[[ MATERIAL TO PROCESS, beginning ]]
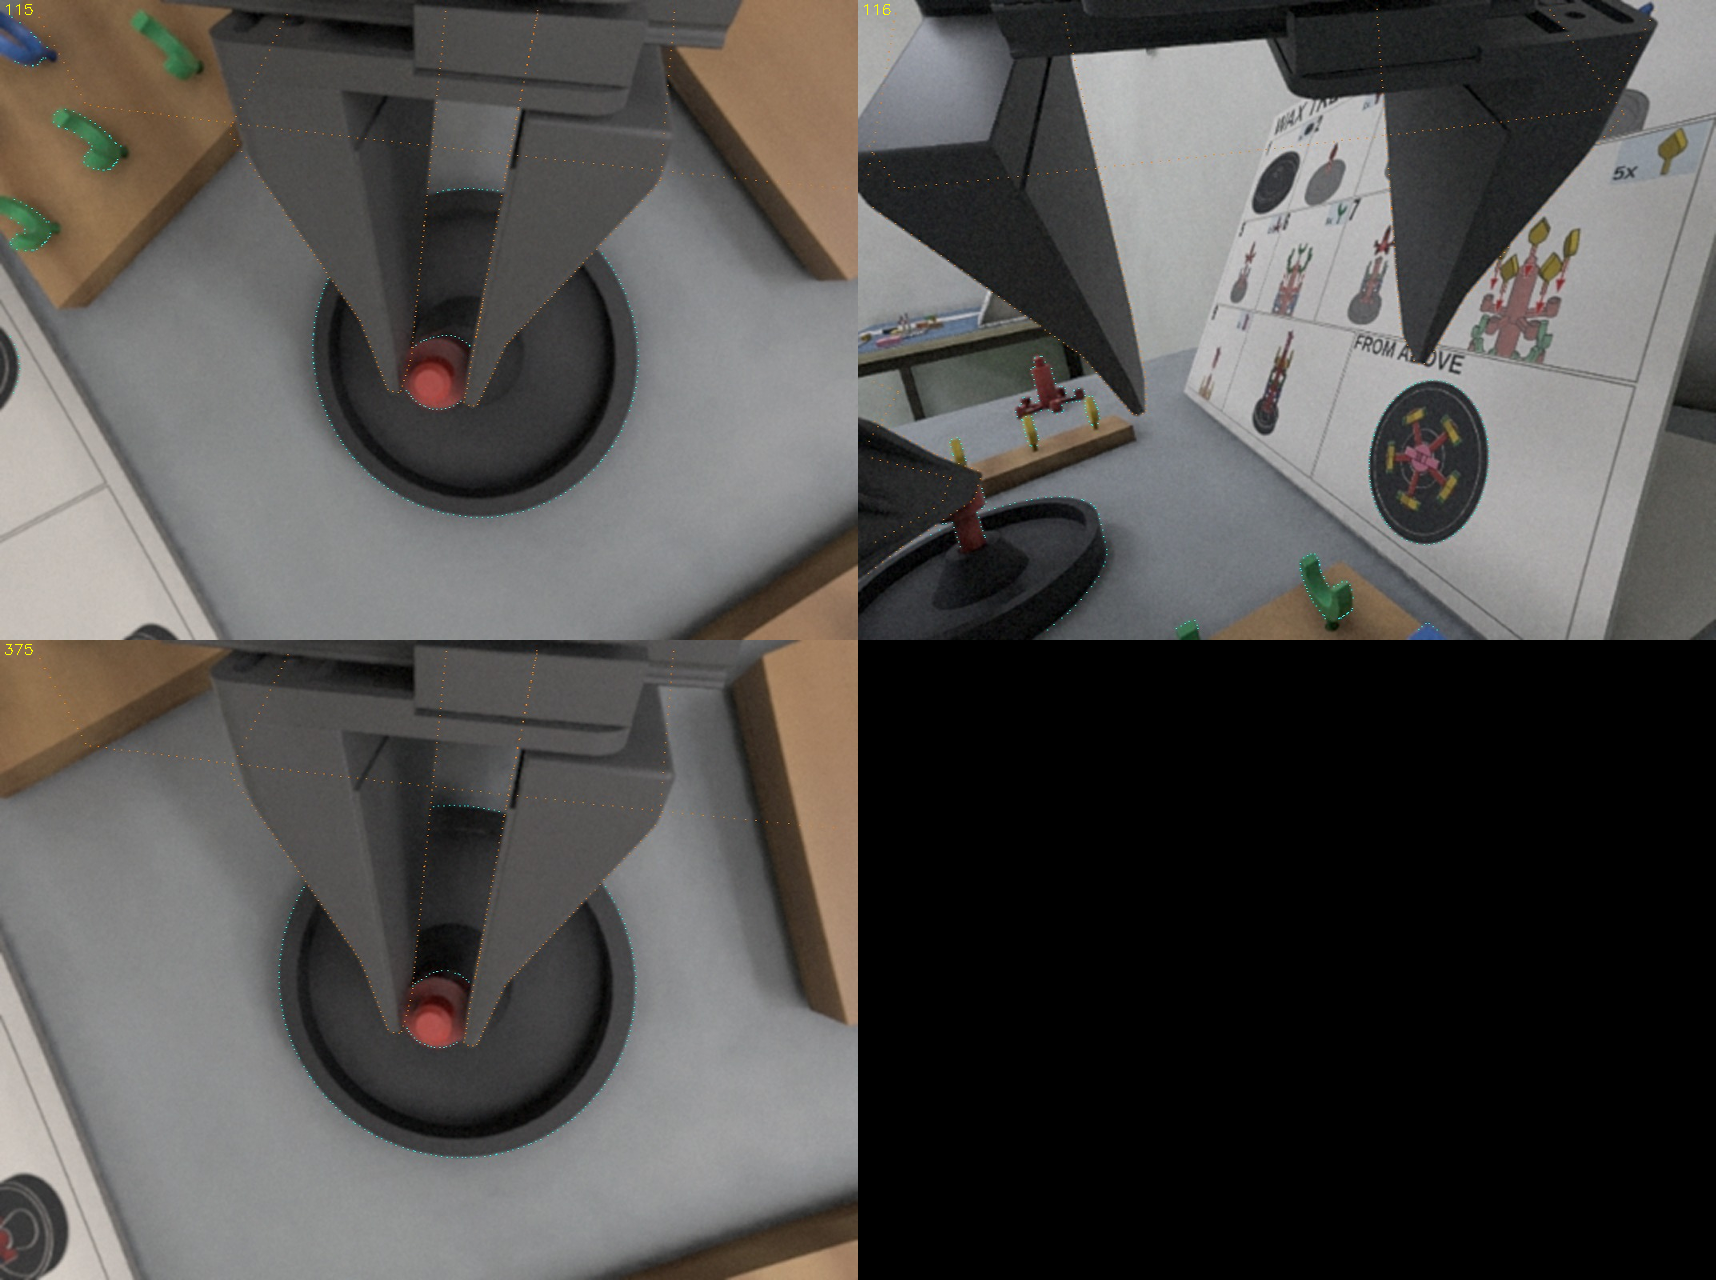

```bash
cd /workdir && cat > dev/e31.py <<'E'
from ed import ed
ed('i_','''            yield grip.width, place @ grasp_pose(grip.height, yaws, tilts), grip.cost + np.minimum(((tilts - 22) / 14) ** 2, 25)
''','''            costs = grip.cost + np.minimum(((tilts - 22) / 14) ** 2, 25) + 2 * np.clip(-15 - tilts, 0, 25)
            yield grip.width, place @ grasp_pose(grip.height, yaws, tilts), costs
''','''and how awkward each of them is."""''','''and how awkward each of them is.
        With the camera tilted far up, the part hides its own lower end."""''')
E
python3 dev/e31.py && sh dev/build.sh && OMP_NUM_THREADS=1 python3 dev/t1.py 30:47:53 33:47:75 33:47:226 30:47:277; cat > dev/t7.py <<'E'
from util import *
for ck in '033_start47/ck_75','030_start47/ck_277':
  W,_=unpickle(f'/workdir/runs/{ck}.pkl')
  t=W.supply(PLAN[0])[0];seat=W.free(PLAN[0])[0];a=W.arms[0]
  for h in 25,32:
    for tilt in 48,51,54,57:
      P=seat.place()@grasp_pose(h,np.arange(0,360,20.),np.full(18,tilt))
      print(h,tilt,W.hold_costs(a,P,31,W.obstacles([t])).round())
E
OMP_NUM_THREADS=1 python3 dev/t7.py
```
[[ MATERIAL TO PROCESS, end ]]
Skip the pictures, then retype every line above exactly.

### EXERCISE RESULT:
```bash
cd /workdir && cat > dev/e31.py <<'E'
from ed import ed
ed('i_','''            yield grip.width, place @ grasp_pose(grip.height, yaws, tilts), grip.cost + np.minimum(((tilts - 22) / 14) ** 2, 25)
''','''            costs = grip.cost + np.minimum(((tilts - 22) / 14) ** 2, 25) + 2 * np.clip(-15 - tilts, 0, 25)
            yield grip.width, place @ grasp_pose(grip.height, yaws, tilts), costs
''','''and how awkward each of them is."""''','''and how awkward each of them is.
        With the camera tilted far up, the part hides its own lower end."""''')
E
python3 dev/e31.py && sh dev/build.sh && OMP_NUM_THREADS=1 python3 dev/t1.py 30:47:53 33:47:75 33:47:226 30:47:277; cat > dev/t7.py <<'E'
from util import *
for ck in '033_start47/ck_75','030_start47/ck_277':
  W,_=unpickle(f'/workdir/runs/{ck}.pkl')
  t=W.supply(PLAN[0])[0];seat=W.free(PLAN[0])[0];a=W.arms[0]
  for h in 25,32:
    for tilt in 48,51,54,57:
      P=seat.place()@grasp_pose(h,np.arange(0,360,20.),np.full(18,tilt))
      print(h,tilt,W.hold_costs(a,P,31,W.obstacles([t])).round())
E
OMP_NUM_THREADS=1 python3 dev/t7.py
```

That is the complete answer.